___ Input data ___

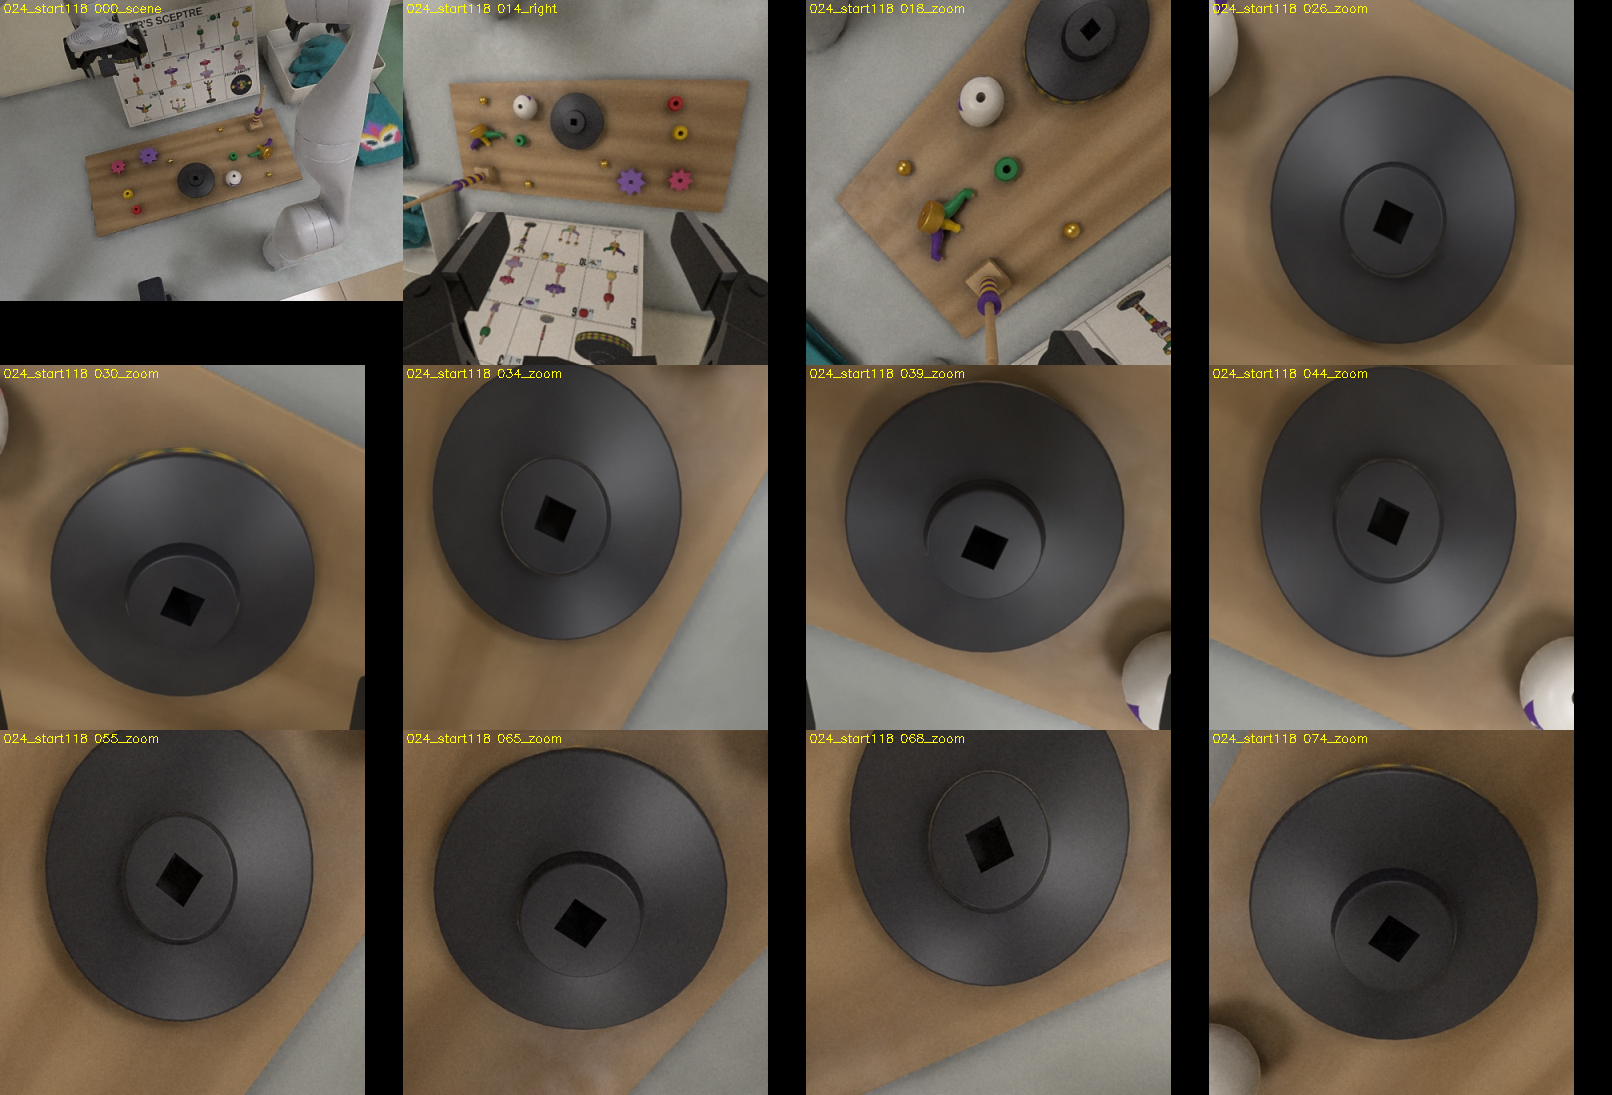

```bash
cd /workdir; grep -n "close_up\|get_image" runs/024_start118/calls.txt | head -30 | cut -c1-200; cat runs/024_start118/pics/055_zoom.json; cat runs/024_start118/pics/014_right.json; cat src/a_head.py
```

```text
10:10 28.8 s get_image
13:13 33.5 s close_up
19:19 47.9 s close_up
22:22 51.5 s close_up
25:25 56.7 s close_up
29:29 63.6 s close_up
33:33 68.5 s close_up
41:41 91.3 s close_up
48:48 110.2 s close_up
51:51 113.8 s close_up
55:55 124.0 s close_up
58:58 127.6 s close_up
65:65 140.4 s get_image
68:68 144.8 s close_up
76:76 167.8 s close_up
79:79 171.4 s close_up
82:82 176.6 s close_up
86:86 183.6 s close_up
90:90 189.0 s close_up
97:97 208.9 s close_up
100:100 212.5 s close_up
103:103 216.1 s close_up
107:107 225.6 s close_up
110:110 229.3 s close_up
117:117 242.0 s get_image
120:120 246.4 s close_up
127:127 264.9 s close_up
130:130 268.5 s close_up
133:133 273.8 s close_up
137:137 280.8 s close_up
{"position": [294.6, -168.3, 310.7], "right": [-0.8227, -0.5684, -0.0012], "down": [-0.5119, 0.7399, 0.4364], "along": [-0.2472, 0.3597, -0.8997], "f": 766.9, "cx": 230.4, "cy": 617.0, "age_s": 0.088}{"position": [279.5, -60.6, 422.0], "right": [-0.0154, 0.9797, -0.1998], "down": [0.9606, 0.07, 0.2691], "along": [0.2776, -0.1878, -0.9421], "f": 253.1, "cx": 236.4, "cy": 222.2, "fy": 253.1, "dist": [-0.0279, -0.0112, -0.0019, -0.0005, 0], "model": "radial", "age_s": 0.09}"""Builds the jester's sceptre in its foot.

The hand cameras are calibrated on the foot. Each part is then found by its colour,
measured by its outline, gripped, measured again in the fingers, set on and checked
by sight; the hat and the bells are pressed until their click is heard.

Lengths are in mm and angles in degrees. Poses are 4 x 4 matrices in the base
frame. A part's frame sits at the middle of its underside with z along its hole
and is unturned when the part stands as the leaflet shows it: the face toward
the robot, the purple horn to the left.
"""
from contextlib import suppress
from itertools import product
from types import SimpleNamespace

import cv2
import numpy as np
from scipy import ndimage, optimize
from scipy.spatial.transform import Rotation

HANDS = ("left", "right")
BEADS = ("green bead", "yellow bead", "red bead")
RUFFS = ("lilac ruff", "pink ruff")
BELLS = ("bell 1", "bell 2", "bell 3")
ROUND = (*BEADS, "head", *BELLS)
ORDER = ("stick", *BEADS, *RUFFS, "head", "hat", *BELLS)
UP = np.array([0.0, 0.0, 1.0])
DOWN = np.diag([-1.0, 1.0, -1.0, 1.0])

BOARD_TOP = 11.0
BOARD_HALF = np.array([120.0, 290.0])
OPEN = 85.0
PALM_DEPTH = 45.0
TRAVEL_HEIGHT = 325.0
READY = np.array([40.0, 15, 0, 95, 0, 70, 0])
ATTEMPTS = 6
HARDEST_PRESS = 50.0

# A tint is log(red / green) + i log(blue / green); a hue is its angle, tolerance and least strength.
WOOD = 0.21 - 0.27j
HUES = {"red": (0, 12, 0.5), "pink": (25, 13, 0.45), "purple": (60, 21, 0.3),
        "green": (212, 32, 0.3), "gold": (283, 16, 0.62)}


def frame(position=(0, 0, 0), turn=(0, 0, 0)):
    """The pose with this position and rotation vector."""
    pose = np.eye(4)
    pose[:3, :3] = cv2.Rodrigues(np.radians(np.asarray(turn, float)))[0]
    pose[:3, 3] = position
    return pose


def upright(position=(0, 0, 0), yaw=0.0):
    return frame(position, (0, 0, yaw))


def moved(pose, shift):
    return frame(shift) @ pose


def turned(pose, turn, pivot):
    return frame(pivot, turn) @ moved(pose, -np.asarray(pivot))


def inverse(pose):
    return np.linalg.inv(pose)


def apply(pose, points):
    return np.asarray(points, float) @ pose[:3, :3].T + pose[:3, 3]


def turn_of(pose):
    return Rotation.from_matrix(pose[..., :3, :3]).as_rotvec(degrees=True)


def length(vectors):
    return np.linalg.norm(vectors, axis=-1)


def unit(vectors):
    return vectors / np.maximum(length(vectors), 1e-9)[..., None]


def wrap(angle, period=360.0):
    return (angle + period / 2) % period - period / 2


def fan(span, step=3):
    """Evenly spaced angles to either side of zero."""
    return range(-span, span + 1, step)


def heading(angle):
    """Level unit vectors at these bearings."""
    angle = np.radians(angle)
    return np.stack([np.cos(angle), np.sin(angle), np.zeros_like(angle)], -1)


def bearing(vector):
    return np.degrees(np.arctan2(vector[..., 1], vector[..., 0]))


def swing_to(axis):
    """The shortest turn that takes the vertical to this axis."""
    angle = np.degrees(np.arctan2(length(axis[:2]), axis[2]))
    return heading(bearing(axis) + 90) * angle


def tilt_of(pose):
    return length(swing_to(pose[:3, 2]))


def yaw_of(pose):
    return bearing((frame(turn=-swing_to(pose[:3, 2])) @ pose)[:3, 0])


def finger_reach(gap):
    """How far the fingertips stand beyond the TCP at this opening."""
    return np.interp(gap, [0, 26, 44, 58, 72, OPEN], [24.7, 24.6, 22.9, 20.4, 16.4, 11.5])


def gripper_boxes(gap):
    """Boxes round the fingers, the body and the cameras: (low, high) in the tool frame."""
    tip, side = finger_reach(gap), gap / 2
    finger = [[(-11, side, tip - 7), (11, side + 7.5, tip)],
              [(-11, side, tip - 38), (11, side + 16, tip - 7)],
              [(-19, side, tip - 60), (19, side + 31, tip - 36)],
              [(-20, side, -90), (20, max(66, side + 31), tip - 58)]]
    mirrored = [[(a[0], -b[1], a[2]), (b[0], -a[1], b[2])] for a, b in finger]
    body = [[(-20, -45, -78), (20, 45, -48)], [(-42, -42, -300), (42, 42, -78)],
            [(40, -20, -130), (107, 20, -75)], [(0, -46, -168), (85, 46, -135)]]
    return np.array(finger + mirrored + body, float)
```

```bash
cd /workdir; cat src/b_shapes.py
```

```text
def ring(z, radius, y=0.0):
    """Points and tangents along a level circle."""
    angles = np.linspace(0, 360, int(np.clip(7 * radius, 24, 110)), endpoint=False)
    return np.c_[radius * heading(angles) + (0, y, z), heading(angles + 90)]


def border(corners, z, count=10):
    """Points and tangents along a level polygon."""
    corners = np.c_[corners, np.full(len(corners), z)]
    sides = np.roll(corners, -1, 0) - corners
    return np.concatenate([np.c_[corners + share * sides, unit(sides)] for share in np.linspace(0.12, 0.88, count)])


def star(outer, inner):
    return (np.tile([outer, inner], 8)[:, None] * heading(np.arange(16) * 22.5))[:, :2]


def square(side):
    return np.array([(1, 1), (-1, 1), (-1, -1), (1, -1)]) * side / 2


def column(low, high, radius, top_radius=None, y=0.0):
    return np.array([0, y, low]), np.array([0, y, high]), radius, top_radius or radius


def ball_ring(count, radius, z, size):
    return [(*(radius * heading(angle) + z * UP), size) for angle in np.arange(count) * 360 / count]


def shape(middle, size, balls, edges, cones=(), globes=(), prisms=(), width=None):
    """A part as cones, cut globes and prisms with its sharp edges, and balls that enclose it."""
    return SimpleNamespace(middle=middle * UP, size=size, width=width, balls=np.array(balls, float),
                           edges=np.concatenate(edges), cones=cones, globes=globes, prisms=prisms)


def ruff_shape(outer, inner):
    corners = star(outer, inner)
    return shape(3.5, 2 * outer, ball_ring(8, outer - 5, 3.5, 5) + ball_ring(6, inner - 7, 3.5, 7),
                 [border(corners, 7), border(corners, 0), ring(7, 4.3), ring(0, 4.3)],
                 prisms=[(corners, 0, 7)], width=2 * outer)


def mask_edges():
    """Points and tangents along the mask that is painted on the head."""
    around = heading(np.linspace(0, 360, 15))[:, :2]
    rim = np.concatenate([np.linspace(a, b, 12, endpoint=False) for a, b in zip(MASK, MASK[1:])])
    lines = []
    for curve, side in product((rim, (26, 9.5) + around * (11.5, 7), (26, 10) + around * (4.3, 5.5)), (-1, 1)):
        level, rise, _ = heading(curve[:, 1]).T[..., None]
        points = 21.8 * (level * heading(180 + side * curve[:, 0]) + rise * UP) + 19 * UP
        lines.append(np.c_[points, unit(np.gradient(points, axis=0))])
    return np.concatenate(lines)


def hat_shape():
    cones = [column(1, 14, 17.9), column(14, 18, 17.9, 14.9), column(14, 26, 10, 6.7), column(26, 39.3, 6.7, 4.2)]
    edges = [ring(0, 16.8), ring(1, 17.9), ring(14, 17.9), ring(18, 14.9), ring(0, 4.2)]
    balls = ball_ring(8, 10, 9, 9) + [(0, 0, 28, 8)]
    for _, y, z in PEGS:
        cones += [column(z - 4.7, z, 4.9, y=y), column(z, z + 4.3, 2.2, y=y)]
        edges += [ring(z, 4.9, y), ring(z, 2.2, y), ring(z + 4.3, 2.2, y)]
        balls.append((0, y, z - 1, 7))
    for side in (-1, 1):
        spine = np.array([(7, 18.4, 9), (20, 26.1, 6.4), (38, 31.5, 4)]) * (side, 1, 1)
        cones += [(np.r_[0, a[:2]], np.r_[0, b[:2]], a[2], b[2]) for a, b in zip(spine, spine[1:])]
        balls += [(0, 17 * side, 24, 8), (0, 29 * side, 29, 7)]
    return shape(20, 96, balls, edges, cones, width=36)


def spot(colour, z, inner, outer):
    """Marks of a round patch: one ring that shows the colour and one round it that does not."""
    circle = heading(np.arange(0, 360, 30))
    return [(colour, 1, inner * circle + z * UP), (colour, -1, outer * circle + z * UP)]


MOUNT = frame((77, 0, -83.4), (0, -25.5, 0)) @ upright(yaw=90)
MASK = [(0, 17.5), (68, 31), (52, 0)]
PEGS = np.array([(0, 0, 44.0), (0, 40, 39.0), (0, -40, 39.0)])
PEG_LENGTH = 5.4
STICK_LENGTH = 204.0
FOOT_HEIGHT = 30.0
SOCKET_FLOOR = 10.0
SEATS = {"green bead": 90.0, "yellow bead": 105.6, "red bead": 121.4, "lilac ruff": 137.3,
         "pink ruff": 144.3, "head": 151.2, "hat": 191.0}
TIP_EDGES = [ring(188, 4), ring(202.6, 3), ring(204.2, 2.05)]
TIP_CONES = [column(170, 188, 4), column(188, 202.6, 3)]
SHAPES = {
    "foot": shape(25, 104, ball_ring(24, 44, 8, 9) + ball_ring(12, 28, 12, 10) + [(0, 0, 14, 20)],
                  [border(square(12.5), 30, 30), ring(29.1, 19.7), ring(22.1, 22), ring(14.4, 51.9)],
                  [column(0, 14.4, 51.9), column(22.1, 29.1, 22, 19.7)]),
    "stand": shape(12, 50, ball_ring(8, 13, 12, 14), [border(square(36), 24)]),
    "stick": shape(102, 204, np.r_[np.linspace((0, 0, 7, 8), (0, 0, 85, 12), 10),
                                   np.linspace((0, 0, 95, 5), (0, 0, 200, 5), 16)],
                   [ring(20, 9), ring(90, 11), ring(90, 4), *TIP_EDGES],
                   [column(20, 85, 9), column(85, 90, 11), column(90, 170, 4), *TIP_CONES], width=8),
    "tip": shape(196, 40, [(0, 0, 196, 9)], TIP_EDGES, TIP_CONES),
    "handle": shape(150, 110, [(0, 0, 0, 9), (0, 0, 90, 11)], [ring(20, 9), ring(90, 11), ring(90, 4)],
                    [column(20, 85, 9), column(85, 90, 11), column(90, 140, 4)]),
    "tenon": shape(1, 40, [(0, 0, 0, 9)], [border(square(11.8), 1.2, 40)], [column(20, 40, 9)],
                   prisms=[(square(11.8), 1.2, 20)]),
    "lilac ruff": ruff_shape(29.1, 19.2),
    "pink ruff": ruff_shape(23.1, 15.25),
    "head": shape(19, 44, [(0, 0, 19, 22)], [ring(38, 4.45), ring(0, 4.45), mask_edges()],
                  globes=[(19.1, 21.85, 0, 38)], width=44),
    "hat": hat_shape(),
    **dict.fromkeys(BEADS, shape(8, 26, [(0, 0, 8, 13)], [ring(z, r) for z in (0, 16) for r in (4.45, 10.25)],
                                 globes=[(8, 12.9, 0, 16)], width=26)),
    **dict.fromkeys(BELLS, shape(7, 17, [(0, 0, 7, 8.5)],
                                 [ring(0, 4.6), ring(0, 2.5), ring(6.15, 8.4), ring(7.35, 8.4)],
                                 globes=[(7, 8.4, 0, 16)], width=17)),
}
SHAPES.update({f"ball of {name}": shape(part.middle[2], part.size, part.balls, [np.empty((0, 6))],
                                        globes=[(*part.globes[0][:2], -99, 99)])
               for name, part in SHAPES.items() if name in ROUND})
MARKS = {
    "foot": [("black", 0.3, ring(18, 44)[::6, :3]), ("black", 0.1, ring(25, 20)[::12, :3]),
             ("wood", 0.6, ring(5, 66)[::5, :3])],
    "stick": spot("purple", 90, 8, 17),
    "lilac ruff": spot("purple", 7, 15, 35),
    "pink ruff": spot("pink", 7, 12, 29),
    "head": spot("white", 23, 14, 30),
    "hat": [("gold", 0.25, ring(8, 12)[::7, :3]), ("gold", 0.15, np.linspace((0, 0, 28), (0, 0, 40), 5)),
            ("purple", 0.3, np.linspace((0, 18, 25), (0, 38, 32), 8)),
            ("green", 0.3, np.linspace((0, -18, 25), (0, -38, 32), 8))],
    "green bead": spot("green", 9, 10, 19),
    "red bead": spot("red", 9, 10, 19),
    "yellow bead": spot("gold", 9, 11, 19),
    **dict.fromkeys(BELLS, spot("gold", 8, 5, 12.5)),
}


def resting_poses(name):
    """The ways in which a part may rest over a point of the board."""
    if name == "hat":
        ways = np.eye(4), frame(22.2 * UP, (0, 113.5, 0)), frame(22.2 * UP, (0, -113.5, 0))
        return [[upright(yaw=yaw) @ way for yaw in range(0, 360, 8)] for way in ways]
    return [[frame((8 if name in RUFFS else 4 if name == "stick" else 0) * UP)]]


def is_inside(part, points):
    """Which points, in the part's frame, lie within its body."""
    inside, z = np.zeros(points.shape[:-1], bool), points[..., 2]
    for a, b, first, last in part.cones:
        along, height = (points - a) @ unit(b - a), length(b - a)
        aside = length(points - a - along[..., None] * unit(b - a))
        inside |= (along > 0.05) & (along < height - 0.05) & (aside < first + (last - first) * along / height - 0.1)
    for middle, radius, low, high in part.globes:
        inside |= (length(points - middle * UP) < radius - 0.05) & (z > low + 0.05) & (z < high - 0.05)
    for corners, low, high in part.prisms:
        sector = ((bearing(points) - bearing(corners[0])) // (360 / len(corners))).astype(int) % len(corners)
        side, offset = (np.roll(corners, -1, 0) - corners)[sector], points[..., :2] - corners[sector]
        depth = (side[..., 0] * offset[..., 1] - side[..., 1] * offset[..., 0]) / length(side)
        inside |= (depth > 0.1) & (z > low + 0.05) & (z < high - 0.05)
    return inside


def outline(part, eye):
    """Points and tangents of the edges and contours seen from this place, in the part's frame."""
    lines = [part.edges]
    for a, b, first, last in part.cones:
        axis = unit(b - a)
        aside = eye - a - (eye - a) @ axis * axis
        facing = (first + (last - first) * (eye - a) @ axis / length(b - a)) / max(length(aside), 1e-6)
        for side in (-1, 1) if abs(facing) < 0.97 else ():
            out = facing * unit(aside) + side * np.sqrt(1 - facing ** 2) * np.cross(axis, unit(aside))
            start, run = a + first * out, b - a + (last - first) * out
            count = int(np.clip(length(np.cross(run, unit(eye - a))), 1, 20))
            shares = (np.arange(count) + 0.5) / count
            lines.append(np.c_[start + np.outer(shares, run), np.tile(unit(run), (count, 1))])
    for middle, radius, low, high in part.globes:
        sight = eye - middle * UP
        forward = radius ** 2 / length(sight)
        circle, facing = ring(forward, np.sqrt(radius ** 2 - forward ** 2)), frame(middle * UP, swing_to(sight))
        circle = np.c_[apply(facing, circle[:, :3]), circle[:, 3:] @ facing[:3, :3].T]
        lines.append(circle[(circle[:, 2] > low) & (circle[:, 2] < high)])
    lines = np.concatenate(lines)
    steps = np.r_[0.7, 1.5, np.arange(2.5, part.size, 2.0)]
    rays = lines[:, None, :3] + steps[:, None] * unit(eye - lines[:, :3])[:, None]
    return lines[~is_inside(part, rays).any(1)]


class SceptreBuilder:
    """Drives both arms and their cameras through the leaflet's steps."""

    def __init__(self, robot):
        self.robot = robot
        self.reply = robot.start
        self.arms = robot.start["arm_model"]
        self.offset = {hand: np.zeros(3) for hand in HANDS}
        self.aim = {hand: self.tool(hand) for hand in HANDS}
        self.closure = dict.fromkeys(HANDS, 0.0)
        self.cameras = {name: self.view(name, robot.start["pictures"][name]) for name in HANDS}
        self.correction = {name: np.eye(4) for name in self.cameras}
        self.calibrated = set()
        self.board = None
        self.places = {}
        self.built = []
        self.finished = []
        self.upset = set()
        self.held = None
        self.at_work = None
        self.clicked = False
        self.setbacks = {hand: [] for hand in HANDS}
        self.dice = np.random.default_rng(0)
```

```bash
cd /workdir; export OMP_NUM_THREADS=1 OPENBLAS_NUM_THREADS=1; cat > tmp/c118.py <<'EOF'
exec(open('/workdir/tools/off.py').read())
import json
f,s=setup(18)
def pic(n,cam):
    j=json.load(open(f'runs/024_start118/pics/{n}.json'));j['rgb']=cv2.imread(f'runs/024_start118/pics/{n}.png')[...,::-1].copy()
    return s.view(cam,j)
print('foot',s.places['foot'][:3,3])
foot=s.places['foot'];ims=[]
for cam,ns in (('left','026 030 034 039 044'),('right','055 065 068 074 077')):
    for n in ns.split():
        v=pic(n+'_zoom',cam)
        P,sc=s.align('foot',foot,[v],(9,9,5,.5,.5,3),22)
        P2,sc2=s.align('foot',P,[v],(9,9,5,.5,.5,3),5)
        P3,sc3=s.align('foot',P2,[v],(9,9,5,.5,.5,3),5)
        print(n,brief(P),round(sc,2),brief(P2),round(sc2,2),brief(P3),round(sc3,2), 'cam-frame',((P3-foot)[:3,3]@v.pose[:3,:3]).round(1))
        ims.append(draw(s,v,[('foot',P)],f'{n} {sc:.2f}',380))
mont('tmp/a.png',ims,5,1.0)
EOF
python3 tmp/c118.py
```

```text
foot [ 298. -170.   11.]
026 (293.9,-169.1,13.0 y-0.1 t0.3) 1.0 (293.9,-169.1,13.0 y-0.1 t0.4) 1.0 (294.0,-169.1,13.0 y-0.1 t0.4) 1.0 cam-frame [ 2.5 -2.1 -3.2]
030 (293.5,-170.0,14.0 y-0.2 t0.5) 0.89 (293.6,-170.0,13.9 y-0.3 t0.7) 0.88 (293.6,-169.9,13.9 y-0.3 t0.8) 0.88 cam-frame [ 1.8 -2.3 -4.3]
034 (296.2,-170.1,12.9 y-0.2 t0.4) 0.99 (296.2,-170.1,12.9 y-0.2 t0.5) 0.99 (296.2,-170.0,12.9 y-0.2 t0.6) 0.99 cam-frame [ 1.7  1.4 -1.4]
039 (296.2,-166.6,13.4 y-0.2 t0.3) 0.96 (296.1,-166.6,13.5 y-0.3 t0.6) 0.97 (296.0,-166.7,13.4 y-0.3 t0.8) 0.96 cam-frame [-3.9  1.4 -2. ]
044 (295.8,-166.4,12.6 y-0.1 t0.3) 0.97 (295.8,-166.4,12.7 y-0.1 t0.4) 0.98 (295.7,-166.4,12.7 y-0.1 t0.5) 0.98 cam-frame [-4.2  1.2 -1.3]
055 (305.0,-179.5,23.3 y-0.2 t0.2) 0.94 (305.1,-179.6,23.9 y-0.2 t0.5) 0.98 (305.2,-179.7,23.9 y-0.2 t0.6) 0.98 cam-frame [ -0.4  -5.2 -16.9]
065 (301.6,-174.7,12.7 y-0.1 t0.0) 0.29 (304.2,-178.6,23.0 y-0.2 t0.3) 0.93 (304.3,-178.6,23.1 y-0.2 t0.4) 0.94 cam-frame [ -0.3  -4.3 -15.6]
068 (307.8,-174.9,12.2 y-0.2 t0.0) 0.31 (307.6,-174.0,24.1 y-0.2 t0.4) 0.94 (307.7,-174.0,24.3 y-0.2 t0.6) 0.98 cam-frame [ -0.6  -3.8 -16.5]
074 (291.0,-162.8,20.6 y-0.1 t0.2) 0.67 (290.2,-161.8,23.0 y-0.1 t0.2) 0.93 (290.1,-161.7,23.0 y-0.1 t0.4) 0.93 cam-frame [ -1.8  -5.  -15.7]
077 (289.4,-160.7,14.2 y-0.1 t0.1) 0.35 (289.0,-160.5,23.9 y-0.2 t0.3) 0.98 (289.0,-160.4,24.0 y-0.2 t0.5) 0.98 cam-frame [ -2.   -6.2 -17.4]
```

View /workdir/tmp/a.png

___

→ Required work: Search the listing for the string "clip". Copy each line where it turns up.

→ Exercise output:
    angles = np.linspace(0, 360, int(np.clip(7 * radius, 24, 110)), endpoint=False)
            count = int(np.clip(length(np.cross(run, unit(eye - a))), 1, 20))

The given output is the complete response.